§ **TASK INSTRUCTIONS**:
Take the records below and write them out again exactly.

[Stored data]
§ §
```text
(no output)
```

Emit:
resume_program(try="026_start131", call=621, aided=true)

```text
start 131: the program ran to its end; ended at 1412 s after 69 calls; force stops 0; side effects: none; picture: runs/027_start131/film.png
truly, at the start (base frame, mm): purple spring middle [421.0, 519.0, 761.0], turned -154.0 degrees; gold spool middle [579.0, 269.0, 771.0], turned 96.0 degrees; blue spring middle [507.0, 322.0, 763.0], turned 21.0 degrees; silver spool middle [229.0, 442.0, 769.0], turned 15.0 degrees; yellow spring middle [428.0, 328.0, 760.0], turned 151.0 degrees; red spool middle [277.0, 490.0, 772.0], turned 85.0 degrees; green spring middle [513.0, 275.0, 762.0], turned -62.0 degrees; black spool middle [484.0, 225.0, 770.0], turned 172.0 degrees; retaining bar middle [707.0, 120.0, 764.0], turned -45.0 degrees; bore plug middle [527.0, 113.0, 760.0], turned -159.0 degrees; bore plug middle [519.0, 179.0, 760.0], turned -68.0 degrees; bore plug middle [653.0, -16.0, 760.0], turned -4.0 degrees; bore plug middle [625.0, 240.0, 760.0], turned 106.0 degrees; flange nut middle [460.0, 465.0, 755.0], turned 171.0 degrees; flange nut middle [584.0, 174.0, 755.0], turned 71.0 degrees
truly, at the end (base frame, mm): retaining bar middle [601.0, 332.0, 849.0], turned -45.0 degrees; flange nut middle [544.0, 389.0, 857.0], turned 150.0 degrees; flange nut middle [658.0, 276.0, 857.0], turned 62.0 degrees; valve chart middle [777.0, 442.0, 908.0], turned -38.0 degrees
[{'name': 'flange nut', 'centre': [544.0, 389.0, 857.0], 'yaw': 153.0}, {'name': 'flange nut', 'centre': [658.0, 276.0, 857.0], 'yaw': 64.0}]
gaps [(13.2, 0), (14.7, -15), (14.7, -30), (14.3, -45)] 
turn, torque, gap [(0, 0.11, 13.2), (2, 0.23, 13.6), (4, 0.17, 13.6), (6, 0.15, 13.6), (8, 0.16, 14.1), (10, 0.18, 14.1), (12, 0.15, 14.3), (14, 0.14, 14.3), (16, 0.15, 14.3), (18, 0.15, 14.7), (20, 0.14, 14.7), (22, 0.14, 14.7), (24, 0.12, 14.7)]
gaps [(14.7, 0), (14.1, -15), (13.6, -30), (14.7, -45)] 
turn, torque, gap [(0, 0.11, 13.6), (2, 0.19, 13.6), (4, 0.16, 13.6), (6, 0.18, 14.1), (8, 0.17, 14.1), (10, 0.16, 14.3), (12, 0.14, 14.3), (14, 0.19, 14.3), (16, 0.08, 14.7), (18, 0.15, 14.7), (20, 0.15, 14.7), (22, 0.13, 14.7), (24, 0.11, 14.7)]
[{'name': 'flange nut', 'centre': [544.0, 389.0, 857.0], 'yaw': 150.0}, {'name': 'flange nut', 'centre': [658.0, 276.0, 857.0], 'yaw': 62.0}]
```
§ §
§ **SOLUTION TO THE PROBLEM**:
```text
(no output)
```

Emit:
resume_program(try="026_start131", call=621, aided=true)

```text
start 131: the program ran to its end; ended at 1412 s after 69 calls; force stops 0; side effects: none; picture: runs/027_start131/film.png
truly, at the start (base frame, mm): purple spring middle [421.0, 519.0, 761.0], turned -154.0 degrees; gold spool middle [579.0, 269.0, 771.0], turned 96.0 degrees; blue spring middle [507.0, 322.0, 763.0], turned 21.0 degrees; silver spool middle [229.0, 442.0, 769.0], turned 15.0 degrees; yellow spring middle [428.0, 328.0, 760.0], turned 151.0 degrees; red spool middle [277.0, 490.0, 772.0], turned 85.0 degrees; green spring middle [513.0, 275.0, 762.0], turned -62.0 degrees; black spool middle [484.0, 225.0, 770.0], turned 172.0 degrees; retaining bar middle [707.0, 120.0, 764.0], turned -45.0 degrees; bore plug middle [527.0, 113.0, 760.0], turned -159.0 degrees; bore plug middle [519.0, 179.0, 760.0], turned -68.0 degrees; bore plug middle [653.0, -16.0, 760.0], turned -4.0 degrees; bore plug middle [625.0, 240.0, 760.0], turned 106.0 degrees; flange nut middle [460.0, 465.0, 755.0], turned 171.0 degrees; flange nut middle [584.0, 174.0, 755.0], turned 71.0 degrees
truly, at the end (base frame, mm): retaining bar middle [601.0, 332.0, 849.0], turned -45.0 degrees; flange nut middle [544.0, 389.0, 857.0], turned 150.0 degrees; flange nut middle [658.0, 276.0, 857.0], turned 62.0 degrees; valve chart middle [777.0, 442.0, 908.0], turned -38.0 degrees
[{'name': 'flange nut', 'centre': [544.0, 389.0, 857.0], 'yaw': 153.0}, {'name': 'flange nut', 'centre': [658.0, 276.0, 857.0], 'yaw': 64.0}]
gaps [(13.2, 0), (14.7, -15), (14.7, -30), (14.3, -45)] 
turn, torque, gap [(0, 0.11, 13.2), (2, 0.23, 13.6), (4, 0.17, 13.6), (6, 0.15, 13.6), (8, 0.16, 14.1), (10, 0.18, 14.1), (12, 0.15, 14.3), (14, 0.14, 14.3), (16, 0.15, 14.3), (18, 0.15, 14.7), (20, 0.14, 14.7), (22, 0.14, 14.7), (24, 0.12, 14.7)]
gaps [(14.7, 0), (14.1, -15), (13.6, -30), (14.7, -45)] 
turn, torque, gap [(0, 0.11, 13.6), (2, 0.19, 13.6), (4, 0.16, 13.6), (6, 0.18, 14.1), (8, 0.17, 14.1), (10, 0.16, 14.3), (12, 0.14, 14.3), (14, 0.19, 14.3), (16, 0.08, 14.7), (18, 0.15, 14.7), (20, 0.15, 14.7), (22, 0.13, 14.7), (24, 0.11, 14.7)]
[{'name': 'flange nut', 'centre': [544.0, 389.0, 857.0], 'yaw': 150.0}, {'name': 'flange nut', 'centre': [658.0, 276.0, 857.0], 'yaw': 62.0}]
```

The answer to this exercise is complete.